Merci de vos réponses!
Je me doute bien et fort heureusement que beaucoup ont le même ressenti négatif concernant tous ces menteurs et menteuses qui prétendent œuvrer pour le pays, mais ça fait bien plaisir de vous lire!

Martina 23/02/2017 20:30

JPL et Jean-Louis, je suis entièrement d'accord avec vous et n'ai aucune confiance en nos chers politiques et la pire des pires, j'espère qu'elle disparaîtra bientôt des écrans après tout le mal qu'elle a fait...

Jpl 23/02/2017 08:55

Désolé mais pour ce qui me concerne et au vu de nombreuses actions délétères pour le monde animal menées par cette ministre je ne peux croire un seul instant qu'elle défende l'écologie, c'est du Pipo, de la poudre aux yeux et des mesurettes annulées aussi vite qu'annoncées.
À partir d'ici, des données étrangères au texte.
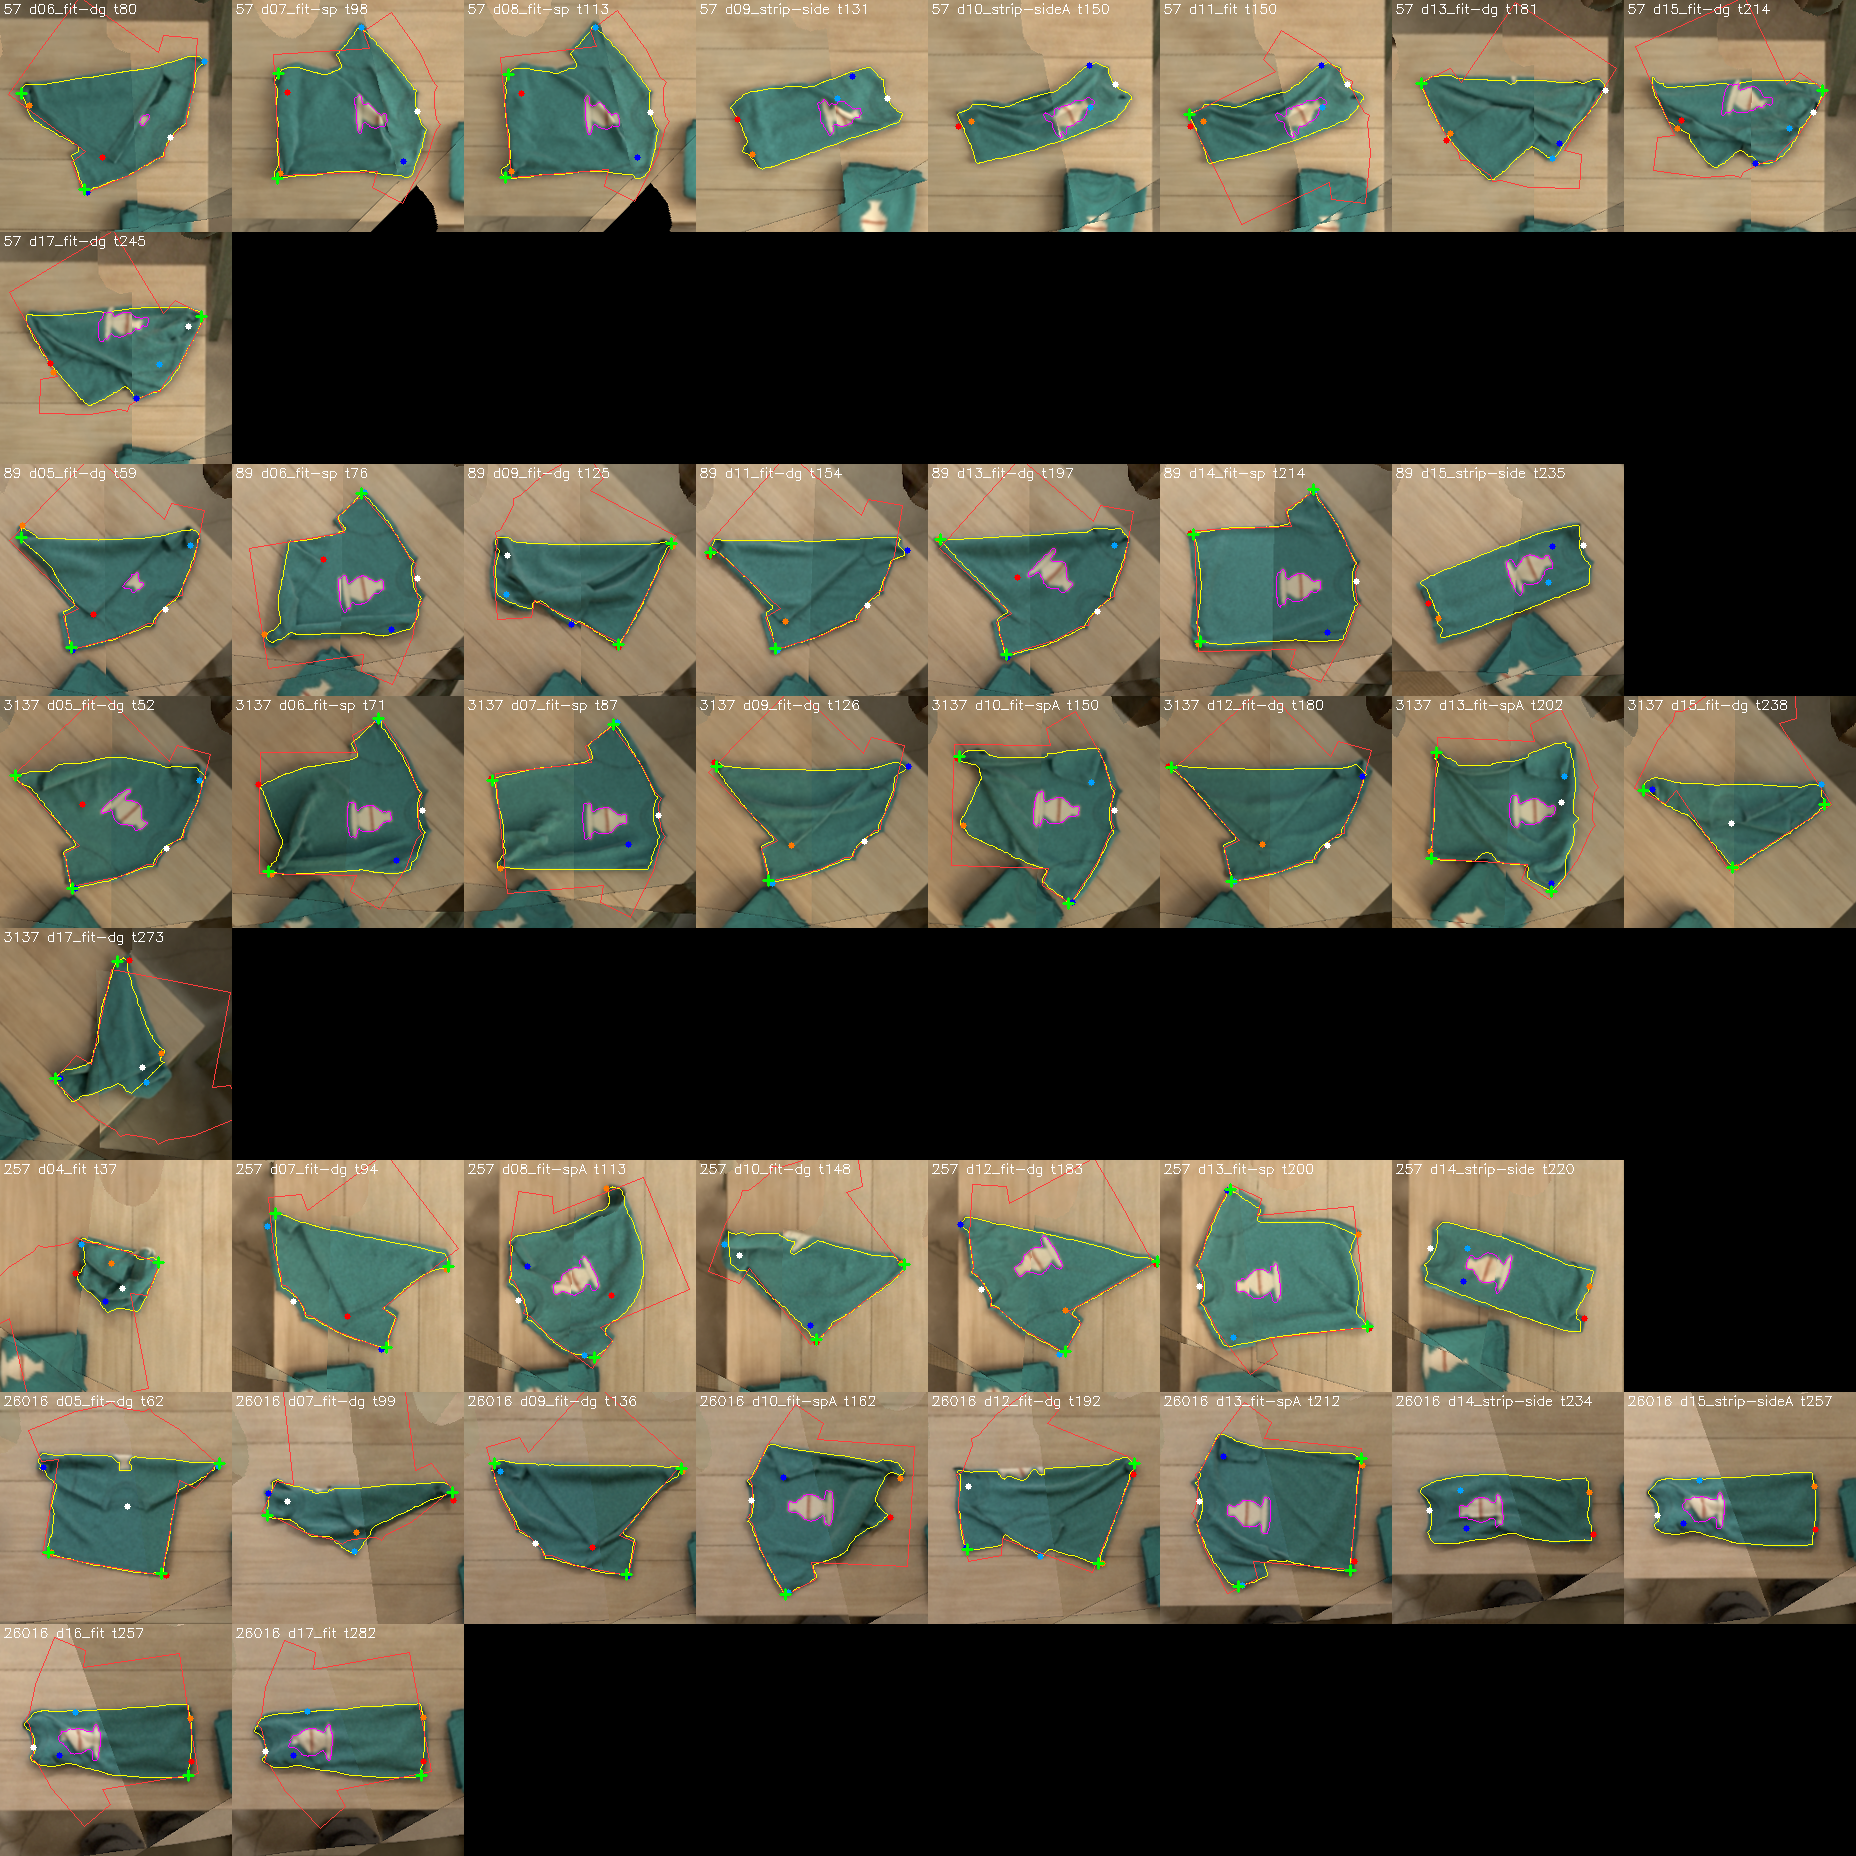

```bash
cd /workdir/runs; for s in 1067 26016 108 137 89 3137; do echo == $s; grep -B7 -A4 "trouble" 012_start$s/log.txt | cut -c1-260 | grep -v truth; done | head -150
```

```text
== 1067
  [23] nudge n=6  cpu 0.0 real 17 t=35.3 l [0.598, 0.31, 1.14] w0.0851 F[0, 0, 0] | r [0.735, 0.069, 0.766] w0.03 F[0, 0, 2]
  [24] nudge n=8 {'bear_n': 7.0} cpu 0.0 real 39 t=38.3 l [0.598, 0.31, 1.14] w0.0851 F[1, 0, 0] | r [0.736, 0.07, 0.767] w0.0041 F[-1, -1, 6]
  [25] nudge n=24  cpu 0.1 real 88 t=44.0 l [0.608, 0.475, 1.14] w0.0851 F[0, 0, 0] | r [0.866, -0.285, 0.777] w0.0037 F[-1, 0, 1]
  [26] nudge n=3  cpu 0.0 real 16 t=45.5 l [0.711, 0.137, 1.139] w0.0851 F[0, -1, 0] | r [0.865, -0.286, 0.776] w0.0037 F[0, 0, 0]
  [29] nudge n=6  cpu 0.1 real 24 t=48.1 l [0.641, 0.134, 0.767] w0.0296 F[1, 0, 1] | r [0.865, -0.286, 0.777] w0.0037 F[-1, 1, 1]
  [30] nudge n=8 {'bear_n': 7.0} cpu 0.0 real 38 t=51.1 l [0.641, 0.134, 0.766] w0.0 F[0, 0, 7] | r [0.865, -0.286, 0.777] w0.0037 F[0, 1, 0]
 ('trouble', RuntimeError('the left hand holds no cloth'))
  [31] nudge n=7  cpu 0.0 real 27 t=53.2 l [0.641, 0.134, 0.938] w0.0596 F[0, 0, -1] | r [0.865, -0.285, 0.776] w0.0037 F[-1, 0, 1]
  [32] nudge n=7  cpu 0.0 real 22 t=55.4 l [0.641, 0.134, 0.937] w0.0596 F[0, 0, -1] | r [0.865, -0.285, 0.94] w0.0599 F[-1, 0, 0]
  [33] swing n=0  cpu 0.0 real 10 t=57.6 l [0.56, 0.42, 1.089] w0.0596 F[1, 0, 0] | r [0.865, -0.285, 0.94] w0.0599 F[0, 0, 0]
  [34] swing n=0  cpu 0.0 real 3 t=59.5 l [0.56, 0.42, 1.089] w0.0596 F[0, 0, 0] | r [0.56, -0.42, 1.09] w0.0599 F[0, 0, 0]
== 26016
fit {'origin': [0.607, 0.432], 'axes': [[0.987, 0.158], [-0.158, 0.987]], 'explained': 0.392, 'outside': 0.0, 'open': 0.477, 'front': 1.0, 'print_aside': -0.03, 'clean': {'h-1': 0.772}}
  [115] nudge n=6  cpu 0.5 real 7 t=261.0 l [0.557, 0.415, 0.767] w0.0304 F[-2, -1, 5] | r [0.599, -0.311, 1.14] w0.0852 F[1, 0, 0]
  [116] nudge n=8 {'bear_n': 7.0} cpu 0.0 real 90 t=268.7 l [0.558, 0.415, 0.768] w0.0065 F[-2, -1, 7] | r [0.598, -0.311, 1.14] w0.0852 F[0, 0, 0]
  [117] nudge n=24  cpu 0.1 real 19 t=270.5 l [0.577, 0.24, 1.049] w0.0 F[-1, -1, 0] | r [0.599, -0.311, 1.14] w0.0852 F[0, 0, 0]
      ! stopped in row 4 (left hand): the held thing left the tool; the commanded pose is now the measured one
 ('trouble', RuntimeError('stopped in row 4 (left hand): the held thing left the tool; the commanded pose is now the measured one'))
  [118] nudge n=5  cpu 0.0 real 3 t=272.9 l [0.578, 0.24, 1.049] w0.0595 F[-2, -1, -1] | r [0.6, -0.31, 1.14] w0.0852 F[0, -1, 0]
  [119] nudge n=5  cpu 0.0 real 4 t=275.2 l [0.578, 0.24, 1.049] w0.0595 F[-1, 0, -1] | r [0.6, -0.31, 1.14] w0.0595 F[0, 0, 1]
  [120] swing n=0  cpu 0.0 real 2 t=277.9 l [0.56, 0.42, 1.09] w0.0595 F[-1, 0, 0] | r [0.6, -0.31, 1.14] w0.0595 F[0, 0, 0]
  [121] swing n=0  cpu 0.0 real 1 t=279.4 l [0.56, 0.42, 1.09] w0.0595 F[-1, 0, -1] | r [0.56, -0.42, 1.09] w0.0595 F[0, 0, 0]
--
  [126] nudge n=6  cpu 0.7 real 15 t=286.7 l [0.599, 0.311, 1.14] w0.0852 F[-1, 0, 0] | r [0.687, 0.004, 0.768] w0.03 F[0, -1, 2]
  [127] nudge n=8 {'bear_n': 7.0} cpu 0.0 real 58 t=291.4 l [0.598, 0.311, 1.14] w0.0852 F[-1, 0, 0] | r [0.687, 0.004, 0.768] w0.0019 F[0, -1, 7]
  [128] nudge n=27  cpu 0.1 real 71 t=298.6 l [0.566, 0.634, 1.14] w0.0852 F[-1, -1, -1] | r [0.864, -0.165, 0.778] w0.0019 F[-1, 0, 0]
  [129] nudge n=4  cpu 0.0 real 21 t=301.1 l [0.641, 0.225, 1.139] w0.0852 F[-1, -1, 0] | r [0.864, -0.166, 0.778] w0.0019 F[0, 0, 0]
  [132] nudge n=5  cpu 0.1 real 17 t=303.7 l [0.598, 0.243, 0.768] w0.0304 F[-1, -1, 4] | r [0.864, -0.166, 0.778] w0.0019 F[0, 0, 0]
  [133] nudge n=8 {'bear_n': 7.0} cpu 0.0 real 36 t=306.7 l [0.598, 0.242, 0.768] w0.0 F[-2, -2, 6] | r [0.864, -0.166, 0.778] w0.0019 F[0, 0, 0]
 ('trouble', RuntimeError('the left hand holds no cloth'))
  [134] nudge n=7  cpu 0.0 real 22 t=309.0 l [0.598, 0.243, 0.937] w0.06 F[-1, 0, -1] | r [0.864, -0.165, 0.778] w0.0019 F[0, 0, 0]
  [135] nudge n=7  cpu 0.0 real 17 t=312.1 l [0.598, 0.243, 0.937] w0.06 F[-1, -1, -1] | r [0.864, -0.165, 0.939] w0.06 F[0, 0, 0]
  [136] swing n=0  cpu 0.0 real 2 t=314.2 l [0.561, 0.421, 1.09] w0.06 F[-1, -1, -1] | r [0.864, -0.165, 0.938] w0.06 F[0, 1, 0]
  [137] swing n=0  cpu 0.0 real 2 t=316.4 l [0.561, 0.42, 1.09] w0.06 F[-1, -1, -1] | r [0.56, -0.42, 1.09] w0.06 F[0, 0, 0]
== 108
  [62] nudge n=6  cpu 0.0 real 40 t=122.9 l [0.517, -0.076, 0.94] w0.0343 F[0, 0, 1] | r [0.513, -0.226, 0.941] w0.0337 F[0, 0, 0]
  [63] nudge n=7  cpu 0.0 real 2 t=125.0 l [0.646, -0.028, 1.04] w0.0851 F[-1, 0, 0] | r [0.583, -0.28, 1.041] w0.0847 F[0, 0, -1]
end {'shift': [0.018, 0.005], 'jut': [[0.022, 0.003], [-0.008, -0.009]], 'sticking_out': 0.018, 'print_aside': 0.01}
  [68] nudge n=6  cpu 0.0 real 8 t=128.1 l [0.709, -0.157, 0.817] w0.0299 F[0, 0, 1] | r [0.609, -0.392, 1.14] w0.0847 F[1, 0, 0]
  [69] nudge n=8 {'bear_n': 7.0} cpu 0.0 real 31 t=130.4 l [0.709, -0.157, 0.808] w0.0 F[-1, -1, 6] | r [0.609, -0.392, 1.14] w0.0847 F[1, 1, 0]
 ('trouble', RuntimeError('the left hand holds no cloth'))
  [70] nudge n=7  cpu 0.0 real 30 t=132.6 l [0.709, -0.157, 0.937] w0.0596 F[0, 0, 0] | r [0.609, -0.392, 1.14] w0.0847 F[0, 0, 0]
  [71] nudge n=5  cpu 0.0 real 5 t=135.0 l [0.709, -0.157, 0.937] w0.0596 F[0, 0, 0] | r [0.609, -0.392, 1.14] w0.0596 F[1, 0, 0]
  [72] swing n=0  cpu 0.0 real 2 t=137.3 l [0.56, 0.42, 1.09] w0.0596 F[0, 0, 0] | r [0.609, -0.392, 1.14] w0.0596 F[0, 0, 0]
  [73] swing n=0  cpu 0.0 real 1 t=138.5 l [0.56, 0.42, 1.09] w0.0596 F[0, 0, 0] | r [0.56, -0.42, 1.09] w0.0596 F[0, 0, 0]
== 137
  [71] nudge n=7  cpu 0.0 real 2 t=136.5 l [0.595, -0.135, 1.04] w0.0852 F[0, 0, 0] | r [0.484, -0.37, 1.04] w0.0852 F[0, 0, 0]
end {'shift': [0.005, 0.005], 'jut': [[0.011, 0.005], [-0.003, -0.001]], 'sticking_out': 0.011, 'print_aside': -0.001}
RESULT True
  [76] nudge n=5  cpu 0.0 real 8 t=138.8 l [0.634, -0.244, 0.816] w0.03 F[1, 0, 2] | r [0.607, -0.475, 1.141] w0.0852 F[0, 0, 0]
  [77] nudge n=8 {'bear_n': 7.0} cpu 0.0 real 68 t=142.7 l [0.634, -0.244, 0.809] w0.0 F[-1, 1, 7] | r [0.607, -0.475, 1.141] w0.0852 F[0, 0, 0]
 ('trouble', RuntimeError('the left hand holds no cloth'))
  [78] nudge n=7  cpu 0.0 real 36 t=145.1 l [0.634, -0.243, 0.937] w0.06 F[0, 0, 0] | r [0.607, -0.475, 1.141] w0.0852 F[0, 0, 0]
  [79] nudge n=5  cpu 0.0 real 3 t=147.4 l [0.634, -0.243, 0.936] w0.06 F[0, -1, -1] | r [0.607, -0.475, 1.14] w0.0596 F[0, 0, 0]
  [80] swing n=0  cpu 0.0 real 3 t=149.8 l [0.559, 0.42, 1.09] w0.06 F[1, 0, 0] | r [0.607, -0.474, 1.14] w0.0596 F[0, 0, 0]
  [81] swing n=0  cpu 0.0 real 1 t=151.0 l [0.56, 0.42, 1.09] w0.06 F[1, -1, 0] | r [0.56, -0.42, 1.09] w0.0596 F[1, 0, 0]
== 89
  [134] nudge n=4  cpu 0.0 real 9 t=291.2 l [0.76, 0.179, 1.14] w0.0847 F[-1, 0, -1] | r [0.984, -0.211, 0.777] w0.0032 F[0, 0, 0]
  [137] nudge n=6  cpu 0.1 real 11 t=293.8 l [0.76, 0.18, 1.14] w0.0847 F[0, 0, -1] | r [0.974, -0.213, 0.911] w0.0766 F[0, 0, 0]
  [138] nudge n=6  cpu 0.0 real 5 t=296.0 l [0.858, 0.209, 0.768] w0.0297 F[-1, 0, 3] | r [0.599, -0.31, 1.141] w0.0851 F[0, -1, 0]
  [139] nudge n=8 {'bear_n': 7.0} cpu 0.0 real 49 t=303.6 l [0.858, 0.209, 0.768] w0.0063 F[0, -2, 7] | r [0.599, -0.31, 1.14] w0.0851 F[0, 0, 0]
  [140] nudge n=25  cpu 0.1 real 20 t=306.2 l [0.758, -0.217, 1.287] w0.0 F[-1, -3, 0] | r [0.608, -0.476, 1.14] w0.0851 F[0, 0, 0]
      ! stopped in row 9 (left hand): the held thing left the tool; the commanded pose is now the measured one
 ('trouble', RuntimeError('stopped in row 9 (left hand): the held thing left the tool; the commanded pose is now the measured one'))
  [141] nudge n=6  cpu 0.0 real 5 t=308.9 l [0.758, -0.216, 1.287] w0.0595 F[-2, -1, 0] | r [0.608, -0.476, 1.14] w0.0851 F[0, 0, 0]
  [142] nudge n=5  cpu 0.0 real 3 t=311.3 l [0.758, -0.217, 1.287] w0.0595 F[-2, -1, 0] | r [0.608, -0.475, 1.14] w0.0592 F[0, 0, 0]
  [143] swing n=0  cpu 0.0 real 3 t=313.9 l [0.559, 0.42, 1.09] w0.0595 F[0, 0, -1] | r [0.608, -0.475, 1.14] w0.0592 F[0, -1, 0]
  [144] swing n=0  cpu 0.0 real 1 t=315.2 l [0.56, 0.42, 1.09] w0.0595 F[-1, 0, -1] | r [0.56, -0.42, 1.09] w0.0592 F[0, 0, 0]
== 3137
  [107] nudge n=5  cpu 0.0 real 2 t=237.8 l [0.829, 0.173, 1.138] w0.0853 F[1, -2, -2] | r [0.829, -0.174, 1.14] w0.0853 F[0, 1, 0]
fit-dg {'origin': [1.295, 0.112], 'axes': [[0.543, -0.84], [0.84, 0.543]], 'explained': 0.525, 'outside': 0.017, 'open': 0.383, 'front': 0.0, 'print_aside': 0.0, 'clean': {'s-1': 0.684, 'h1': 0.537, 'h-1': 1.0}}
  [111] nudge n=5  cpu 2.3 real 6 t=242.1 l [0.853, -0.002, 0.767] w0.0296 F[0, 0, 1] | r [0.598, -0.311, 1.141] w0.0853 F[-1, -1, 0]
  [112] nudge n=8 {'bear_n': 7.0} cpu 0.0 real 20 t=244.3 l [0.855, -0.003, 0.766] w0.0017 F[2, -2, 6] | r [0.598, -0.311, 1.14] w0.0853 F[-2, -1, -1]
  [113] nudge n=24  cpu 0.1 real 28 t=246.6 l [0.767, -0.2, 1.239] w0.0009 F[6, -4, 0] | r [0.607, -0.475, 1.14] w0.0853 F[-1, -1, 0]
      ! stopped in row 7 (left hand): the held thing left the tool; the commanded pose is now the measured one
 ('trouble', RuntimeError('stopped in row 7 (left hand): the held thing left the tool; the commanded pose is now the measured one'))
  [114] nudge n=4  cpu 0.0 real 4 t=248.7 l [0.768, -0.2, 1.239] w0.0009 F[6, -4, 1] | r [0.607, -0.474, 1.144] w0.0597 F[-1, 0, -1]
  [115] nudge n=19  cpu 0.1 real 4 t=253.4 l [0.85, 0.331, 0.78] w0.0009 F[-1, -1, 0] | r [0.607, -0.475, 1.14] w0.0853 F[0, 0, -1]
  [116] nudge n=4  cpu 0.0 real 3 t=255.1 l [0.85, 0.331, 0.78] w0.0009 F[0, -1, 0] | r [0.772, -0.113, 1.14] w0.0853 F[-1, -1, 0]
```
Jean-Louis 23/02/2017 09:58

Ne sois pas "désolé" JPL : nous sommes nombreux à penser comme toi et n'accorder qu'une confiance (très) relative -voire aucune en ce qui me concerne- à cet "appareil" d'Etat qui s'évertue à détricoter dès le lendemain ce qu'il a fait la veille...
"Chat échaudé..." n'est-ce pas ?
Cela dit ; je suis content de voir que tu es toujours là, fidèle au blog ! A bientôt.